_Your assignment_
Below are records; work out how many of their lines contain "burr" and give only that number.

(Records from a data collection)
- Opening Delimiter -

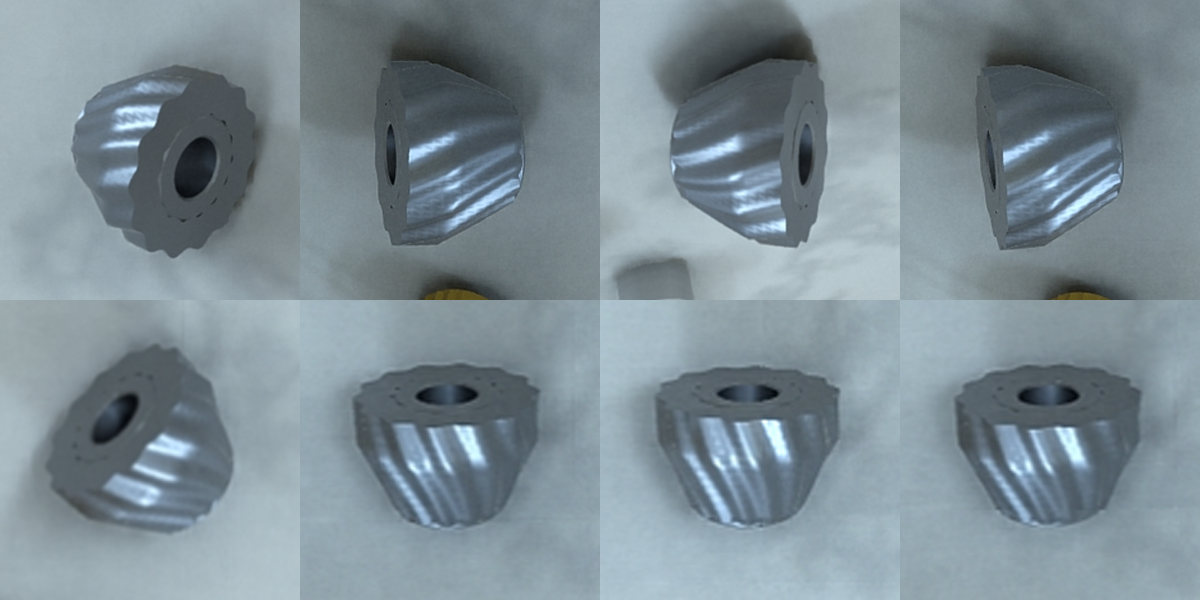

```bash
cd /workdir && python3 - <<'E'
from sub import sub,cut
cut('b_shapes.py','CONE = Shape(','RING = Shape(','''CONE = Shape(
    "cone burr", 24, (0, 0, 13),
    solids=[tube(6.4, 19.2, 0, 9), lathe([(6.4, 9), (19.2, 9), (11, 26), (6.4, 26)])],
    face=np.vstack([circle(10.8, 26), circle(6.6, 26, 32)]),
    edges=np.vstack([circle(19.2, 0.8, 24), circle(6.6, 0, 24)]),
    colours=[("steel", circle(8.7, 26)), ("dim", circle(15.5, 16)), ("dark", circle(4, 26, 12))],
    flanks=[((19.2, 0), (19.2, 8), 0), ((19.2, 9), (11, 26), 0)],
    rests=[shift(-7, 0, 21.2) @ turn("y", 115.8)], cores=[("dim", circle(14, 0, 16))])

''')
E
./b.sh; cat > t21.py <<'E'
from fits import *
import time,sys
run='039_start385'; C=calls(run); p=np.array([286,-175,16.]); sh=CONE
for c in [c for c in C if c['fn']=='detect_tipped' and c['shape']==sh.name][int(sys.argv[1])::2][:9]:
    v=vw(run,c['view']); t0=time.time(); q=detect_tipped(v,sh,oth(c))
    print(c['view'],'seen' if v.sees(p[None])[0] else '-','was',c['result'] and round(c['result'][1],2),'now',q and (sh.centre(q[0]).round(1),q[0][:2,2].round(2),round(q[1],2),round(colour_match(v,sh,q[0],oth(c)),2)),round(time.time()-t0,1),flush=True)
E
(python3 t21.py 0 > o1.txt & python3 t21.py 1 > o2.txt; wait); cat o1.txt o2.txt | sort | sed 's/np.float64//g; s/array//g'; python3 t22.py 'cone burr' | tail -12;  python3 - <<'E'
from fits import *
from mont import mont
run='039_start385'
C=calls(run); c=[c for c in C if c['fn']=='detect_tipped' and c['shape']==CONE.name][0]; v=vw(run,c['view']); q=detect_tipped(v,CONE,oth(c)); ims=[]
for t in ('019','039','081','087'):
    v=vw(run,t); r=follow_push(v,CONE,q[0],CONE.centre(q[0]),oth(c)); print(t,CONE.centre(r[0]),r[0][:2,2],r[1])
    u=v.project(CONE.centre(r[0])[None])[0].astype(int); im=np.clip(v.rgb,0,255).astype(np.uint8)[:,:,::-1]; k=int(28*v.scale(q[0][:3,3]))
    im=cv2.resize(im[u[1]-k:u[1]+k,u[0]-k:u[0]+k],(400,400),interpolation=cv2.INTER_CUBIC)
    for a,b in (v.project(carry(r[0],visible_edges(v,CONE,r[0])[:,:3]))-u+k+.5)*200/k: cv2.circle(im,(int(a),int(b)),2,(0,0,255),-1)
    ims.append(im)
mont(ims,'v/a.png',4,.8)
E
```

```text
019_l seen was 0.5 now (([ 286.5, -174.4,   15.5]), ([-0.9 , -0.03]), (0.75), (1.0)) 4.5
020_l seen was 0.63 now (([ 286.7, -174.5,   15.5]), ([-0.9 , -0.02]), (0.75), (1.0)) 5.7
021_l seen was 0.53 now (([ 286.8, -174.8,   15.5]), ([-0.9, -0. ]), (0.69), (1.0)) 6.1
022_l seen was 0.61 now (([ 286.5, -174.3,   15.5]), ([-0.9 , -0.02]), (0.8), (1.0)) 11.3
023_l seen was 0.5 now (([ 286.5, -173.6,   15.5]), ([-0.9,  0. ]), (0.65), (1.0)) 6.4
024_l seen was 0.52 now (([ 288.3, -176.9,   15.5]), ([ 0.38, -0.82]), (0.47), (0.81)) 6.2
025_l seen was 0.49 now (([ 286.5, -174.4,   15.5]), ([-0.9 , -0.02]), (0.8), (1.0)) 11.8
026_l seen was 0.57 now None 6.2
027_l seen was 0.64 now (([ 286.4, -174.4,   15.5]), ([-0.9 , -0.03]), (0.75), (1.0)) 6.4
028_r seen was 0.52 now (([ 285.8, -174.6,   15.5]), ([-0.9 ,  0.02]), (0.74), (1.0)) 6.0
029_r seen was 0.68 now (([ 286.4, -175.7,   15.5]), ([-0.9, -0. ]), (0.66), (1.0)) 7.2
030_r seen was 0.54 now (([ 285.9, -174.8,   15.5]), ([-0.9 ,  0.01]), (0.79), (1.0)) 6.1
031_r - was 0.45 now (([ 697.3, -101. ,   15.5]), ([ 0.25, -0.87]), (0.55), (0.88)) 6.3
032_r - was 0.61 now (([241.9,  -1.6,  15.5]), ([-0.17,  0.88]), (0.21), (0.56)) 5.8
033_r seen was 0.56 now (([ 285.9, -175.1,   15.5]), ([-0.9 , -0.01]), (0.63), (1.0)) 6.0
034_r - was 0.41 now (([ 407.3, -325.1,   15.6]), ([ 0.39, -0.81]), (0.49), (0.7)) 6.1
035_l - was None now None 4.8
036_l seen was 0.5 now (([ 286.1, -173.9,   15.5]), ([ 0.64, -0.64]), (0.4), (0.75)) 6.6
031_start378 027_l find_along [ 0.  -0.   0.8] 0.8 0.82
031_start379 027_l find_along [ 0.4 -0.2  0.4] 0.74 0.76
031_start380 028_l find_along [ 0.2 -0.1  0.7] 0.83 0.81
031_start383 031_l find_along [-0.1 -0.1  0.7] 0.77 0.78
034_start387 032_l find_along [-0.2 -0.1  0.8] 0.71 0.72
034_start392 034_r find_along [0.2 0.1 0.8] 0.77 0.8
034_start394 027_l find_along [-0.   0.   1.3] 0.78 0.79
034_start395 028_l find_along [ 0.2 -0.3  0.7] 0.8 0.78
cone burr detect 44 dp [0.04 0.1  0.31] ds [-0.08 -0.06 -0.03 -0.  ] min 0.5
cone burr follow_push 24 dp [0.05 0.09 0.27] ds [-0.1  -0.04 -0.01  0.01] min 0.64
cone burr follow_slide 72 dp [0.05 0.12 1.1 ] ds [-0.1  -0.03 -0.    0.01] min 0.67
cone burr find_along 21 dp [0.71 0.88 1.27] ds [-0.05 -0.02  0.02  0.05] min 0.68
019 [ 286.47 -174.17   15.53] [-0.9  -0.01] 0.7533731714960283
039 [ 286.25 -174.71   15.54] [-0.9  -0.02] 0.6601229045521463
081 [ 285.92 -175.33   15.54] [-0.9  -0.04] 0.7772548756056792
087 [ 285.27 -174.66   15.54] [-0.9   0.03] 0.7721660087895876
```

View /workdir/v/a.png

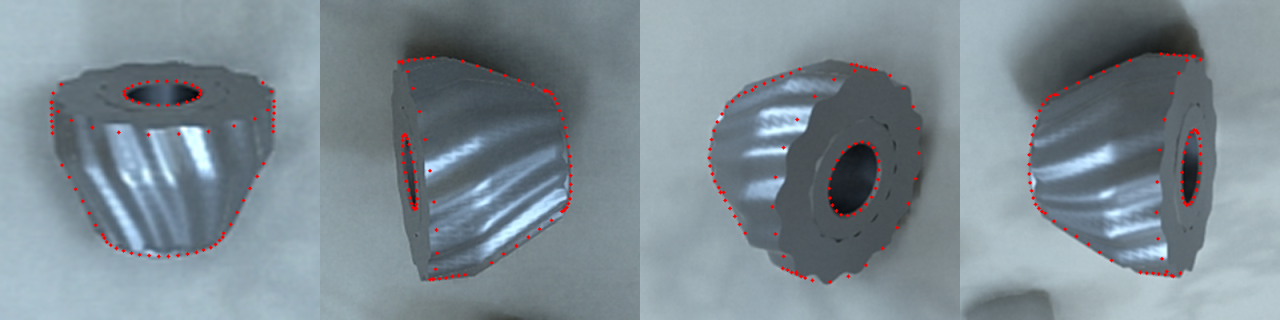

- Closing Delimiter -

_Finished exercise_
6